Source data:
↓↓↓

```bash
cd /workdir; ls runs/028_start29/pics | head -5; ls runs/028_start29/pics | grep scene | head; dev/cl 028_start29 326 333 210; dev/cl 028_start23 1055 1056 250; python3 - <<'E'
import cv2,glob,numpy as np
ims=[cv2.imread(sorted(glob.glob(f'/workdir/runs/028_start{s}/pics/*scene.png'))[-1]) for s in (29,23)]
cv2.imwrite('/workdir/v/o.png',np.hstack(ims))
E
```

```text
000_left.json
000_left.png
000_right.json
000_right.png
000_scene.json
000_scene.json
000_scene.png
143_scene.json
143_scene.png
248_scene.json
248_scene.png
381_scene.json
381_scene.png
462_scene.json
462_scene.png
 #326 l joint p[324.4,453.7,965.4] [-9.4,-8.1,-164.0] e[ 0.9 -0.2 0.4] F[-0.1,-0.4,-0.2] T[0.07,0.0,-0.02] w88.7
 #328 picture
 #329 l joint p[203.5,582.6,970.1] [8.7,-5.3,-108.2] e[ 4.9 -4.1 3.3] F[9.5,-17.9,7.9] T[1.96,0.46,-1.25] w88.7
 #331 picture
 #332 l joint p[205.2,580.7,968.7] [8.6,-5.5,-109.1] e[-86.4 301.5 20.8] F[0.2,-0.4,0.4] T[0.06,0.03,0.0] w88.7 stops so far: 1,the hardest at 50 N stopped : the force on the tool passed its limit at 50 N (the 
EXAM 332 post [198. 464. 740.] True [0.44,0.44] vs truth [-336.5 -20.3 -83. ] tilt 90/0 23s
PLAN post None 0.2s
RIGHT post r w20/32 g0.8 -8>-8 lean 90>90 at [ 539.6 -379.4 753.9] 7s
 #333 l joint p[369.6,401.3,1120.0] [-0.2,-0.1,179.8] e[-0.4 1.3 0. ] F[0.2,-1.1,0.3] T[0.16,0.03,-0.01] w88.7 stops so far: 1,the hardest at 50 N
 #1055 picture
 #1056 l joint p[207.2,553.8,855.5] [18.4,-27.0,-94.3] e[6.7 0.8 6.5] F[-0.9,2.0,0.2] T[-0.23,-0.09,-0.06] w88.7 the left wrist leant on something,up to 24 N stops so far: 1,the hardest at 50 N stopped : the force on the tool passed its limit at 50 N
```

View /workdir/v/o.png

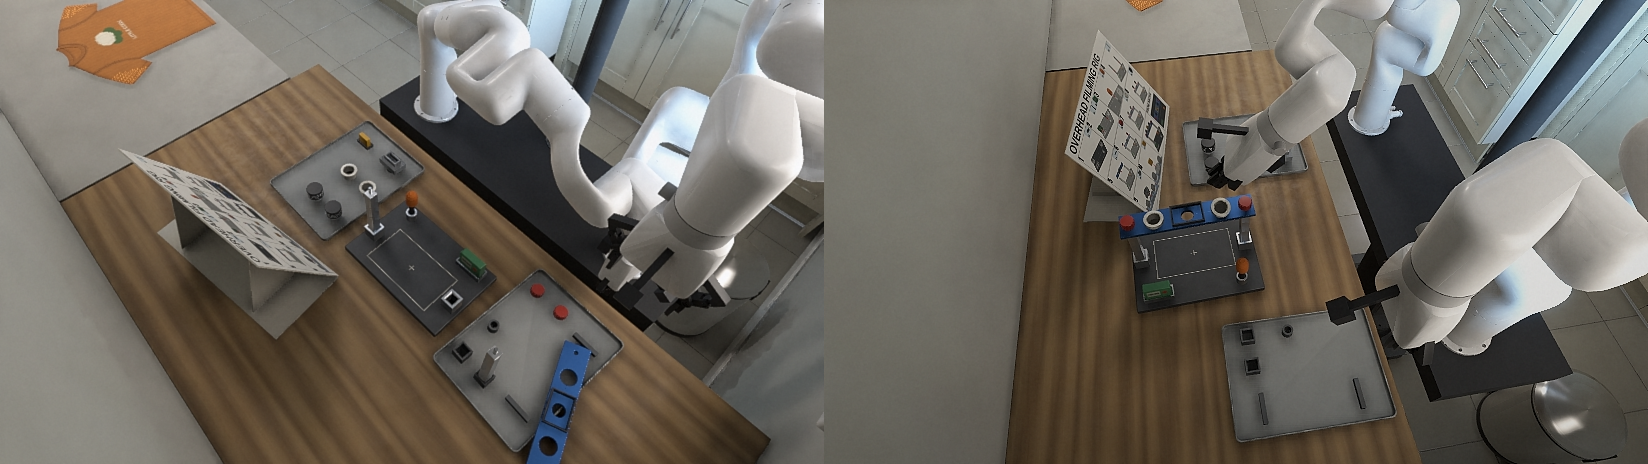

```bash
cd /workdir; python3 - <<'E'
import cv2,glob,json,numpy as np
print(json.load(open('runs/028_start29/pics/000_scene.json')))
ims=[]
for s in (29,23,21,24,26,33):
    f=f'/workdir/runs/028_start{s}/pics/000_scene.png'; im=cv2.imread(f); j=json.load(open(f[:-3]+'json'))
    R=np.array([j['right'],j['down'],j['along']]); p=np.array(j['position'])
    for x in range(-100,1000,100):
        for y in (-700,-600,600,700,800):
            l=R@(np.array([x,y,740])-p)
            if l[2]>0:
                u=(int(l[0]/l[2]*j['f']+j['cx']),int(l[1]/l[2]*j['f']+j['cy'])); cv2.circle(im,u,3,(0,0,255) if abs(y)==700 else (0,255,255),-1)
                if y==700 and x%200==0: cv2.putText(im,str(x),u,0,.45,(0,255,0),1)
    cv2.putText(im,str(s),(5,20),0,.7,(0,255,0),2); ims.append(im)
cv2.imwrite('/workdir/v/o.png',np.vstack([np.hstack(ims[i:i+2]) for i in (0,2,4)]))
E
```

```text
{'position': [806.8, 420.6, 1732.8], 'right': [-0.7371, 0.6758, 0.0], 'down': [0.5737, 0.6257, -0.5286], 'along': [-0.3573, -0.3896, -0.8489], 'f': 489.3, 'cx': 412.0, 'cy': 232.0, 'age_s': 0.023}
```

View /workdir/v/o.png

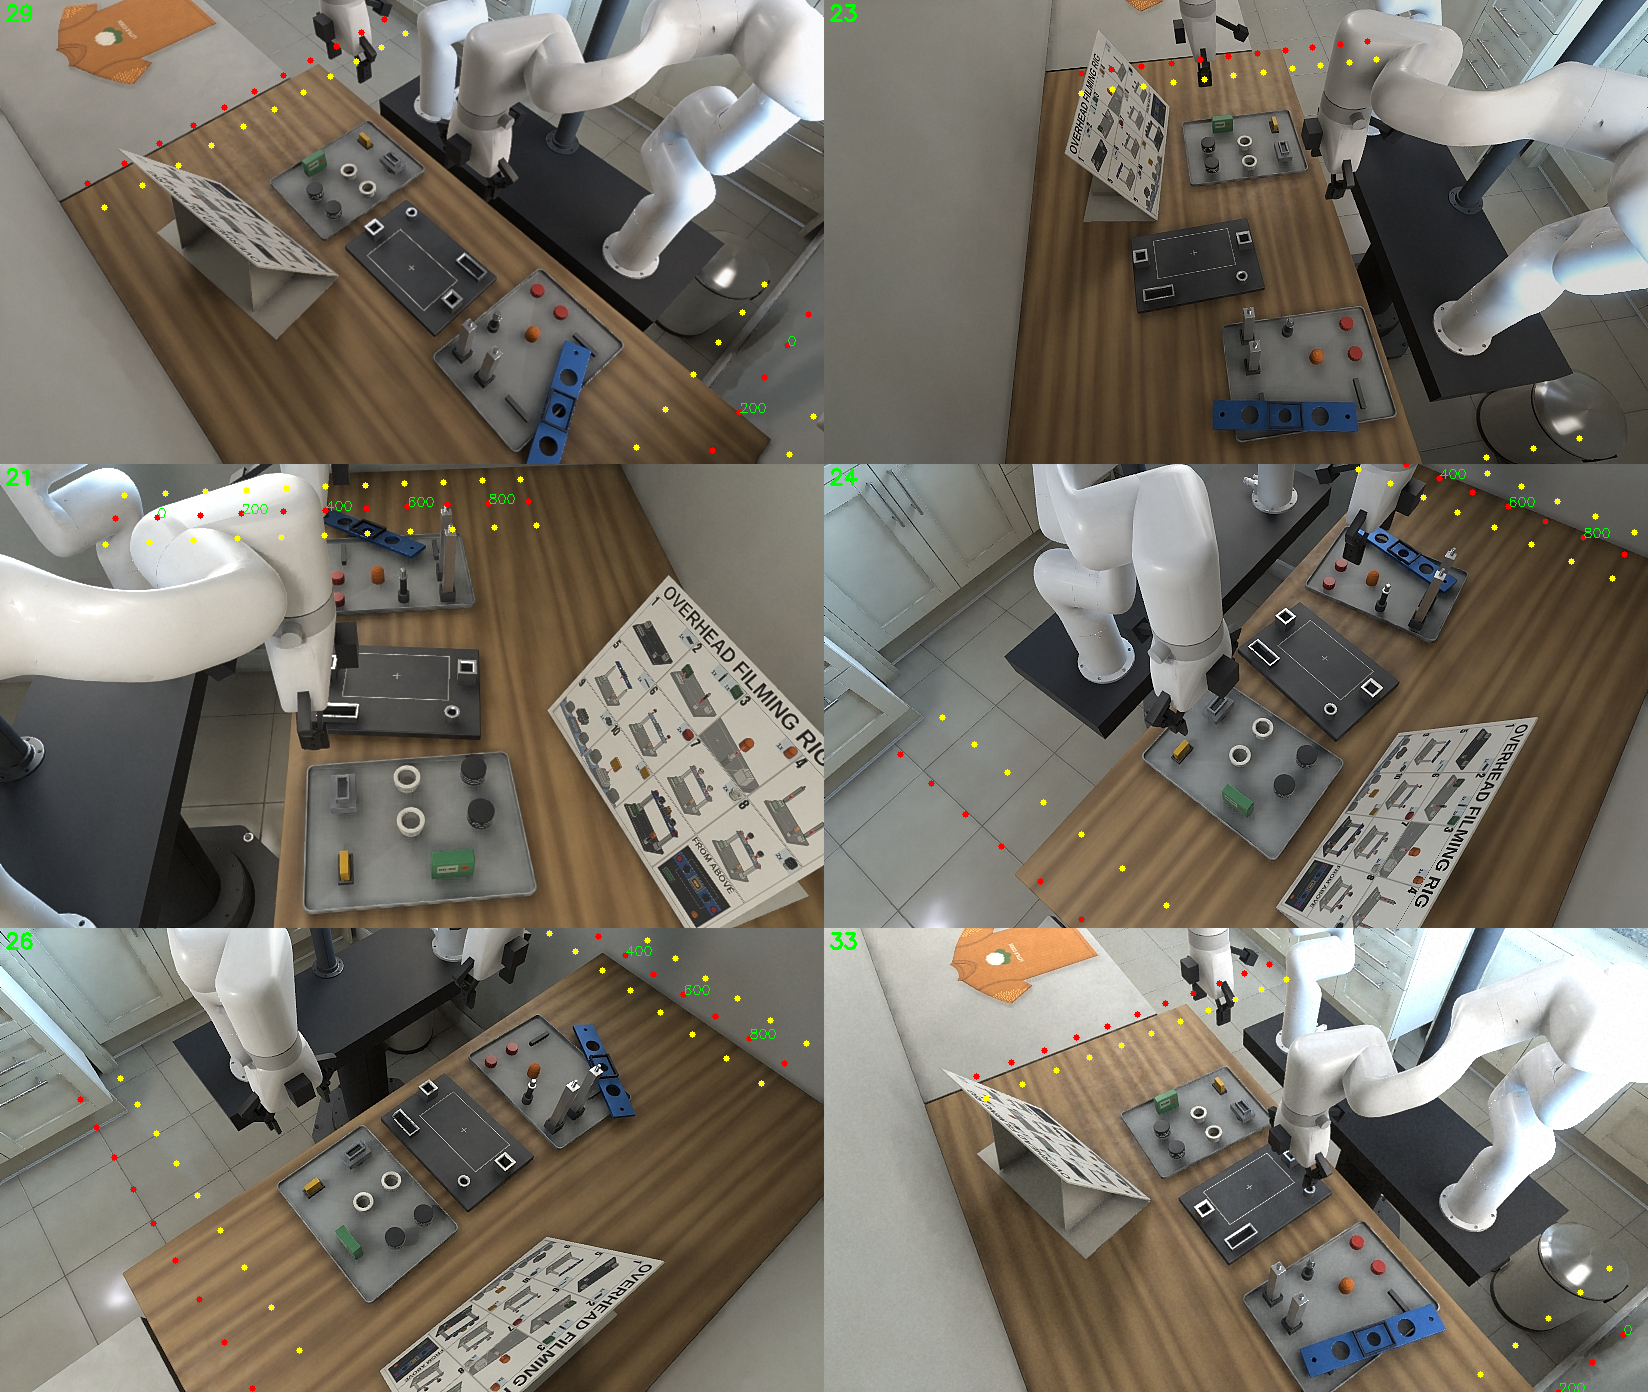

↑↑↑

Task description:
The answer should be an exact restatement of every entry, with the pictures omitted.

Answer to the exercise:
```bash
cd /workdir; ls runs/028_start29/pics | head -5; ls runs/028_start29/pics | grep scene | head; dev/cl 028_start29 326 333 210; dev/cl 028_start23 1055 1056 250; python3 - <<'E'
import cv2,glob,numpy as np
ims=[cv2.imread(sorted(glob.glob(f'/workdir/runs/028_start{s}/pics/*scene.png'))[-1]) for s in (29,23)]
cv2.imwrite('/workdir/v/o.png',np.hstack(ims))
E
```

```text
000_left.json
000_left.png
000_right.json
000_right.png
000_scene.json
000_scene.json
000_scene.png
143_scene.json
143_scene.png
248_scene.json
248_scene.png
381_scene.json
381_scene.png
462_scene.json
462_scene.png
 #326 l joint p[324.4,453.7,965.4] [-9.4,-8.1,-164.0] e[ 0.9 -0.2 0.4] F[-0.1,-0.4,-0.2] T[0.07,0.0,-0.02] w88.7
 #328 picture
 #329 l joint p[203.5,582.6,970.1] [8.7,-5.3,-108.2] e[ 4.9 -4.1 3.3] F[9.5,-17.9,7.9] T[1.96,0.46,-1.25] w88.7
 #331 picture
 #332 l joint p[205.2,580.7,968.7] [8.6,-5.5,-109.1] e[-86.4 301.5 20.8] F[0.2,-0.4,0.4] T[0.06,0.03,0.0] w88.7 stops so far: 1,the hardest at 50 N stopped : the force on the tool passed its limit at 50 N (the 
EXAM 332 post [198. 464. 740.] True [0.44,0.44] vs truth [-336.5 -20.3 -83. ] tilt 90/0 23s
PLAN post None 0.2s
RIGHT post r w20/32 g0.8 -8>-8 lean 90>90 at [ 539.6 -379.4 753.9] 7s
 #333 l joint p[369.6,401.3,1120.0] [-0.2,-0.1,179.8] e[-0.4 1.3 0. ] F[0.2,-1.1,0.3] T[0.16,0.03,-0.01] w88.7 stops so far: 1,the hardest at 50 N
 #1055 picture
 #1056 l joint p[207.2,553.8,855.5] [18.4,-27.0,-94.3] e[6.7 0.8 6.5] F[-0.9,2.0,0.2] T[-0.23,-0.09,-0.06] w88.7 the left wrist leant on something,up to 24 N stops so far: 1,the hardest at 50 N stopped : the force on the tool passed its limit at 50 N
```

View /workdir/v/o.png


```bash
cd /workdir; python3 - <<'E'
import cv2,glob,json,numpy as np
print(json.load(open('runs/028_start29/pics/000_scene.json')))
ims=[]
for s in (29,23,21,24,26,33):
    f=f'/workdir/runs/028_start{s}/pics/000_scene.png'; im=cv2.imread(f); j=json.load(open(f[:-3]+'json'))
    R=np.array([j['right'],j['down'],j['along']]); p=np.array(j['position'])
    for x in range(-100,1000,100):
        for y in (-700,-600,600,700,800):
            l=R@(np.array([x,y,740])-p)
            if l[2]>0:
                u=(int(l[0]/l[2]*j['f']+j['cx']),int(l[1]/l[2]*j['f']+j['cy'])); cv2.circle(im,u,3,(0,0,255) if abs(y)==700 else (0,255,255),-1)
                if y==700 and x%200==0: cv2.putText(im,str(x),u,0,.45,(0,255,0),1)
    cv2.putText(im,str(s),(5,20),0,.7,(0,255,0),2); ims.append(im)
cv2.imwrite('/workdir/v/o.png',np.vstack([np.hstack(ims[i:i+2]) for i in (0,2,4)]))
E
```

```text
{'position': [806.8, 420.6, 1732.8], 'right': [-0.7371, 0.6758, 0.0], 'down': [0.5737, 0.6257, -0.5286], 'along': [-0.3573, -0.3896, -0.8489], 'f': 489.3, 'cx': 412.0, 'cy': 232.0, 'age_s': 0.023}
```

View /workdir/v/o.png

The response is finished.